After the initial explorations of the self with MDMA, L suggested to use another entheogen that would widen the scope of conscious awareness beyond the personal narrative. In this case, she meant the use of psilocybin-containing mushrooms. As with the first medicine, she invited me to come with intention and for my part I had intended to take another step upwards along the spiritual path to oneness or samadhi. Yet, unlike MDMA, which is more easily influenced by thoughts and intentions, mushrooms can have their own intentions and bring on experiences that transcend deep psycho-spiritual barriers of the self.
A short while after consuming several grams of the dried (and not particularly tasteful) mushrooms, I lay back and with my eyes closed began to see masses of undulating soft tissue, orange-colored intestinal or uterine/ovarian flesh, with small roundish areas that were glistening wet and either expanding or contracting. I became one with this tissue and felt its awareness devoid of thought or perception of any kind. I later became immersed in blossoming rosettes that had friendly animal faces of many kinds, in particular a beautiful wild cat. But in addition to this warmth and beauty, I also experienced a reptilian world of slivering creatures with red dinosaur-like eyes and black backbone-like structures, wet and ominous. This world held no beauty nor feeling of love or compassion, and was rent of any emotion except for that of to consume or be consumed. To the sound of dideriju music in the background and being far from my normal level of conscious awareness, I writhed along with these reptiles and felt the unmistakable horror of a consciousness that lacked any mammalian emotion. It was then that my outward anxiousness led L to use some body work in order to relax me, which it did, but not before I had nearly begged her to change the music that had inspired those visions. During which I also beheld demonic imagery – smallish sinister-looking elves with red eyes and pointed hats. Perhaps the real face of the medicine, I imagined – although I was not afraid, but rather curious.

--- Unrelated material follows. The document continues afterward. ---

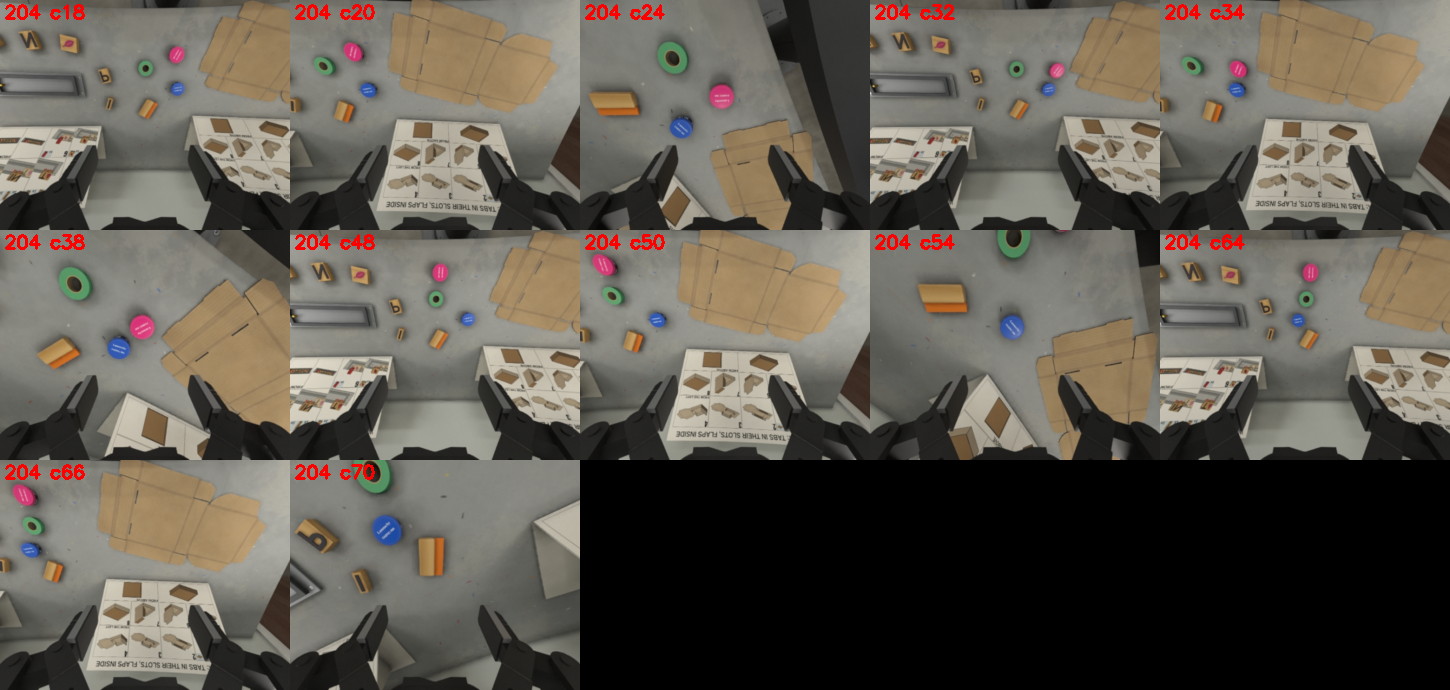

Yet I did not enjoy these visions and felt rather uncomfortable, even annoyed, that this is what the medicine had showed me. Whereas I had wanted an ethereal trip to a higher plane of thought and existence, instead I beheld a vision of consciousness from the ground up. From the lowest point of awareness through reptiles and finally up to flowering plants and mammals, which appeared as one at times.
Because of this discomfort I opened my eyes just slightly and saw the room shimmer with beautiful cloth-like patterns with rainbow-colored points of light, like a fabric of lights. L sat like an Indian sentinel bathed in gold light – at times guarding me, but also making me listen to the sounds of the dideriju that evoked my disquietude. I kept asking her for silence, but it took a long time till she finally stopped the music. She spoke and I noticed that the colors of her face changed and she suddenly looked very much older than her years. But the new-found silence was beautiful and I sat up in peace, feeling good, and was meditative for what seemed quite a while – shaking off the intense stupor of the trip cast by the mushrooms. I ate some fruit and looked at photographs of my family and old friends – and saw how incredibly beautiful they were. They were so intense that I cried tears both from the sheer beauty and also the thought they were frozen moments of time that would never return. I cried for minute or two before holding it back, but might’ve carried on for longer.
Although much time in this life has passed and I am not young anymore, I realized that I still want and need more of it. This journey in consciousness not only showed me a very base/early level of consciousness in life and the different life forms, it also showed me a sense of my inner fears – some very primal. But the better part was that it let me see the beauty and love that I have in this life. I didn’t learn why I was here, didn’t see sacred geometry or godly images, but was so very grateful for being able to see and feel the extent of awareness – from cellular level all the way up the chain of life to human form.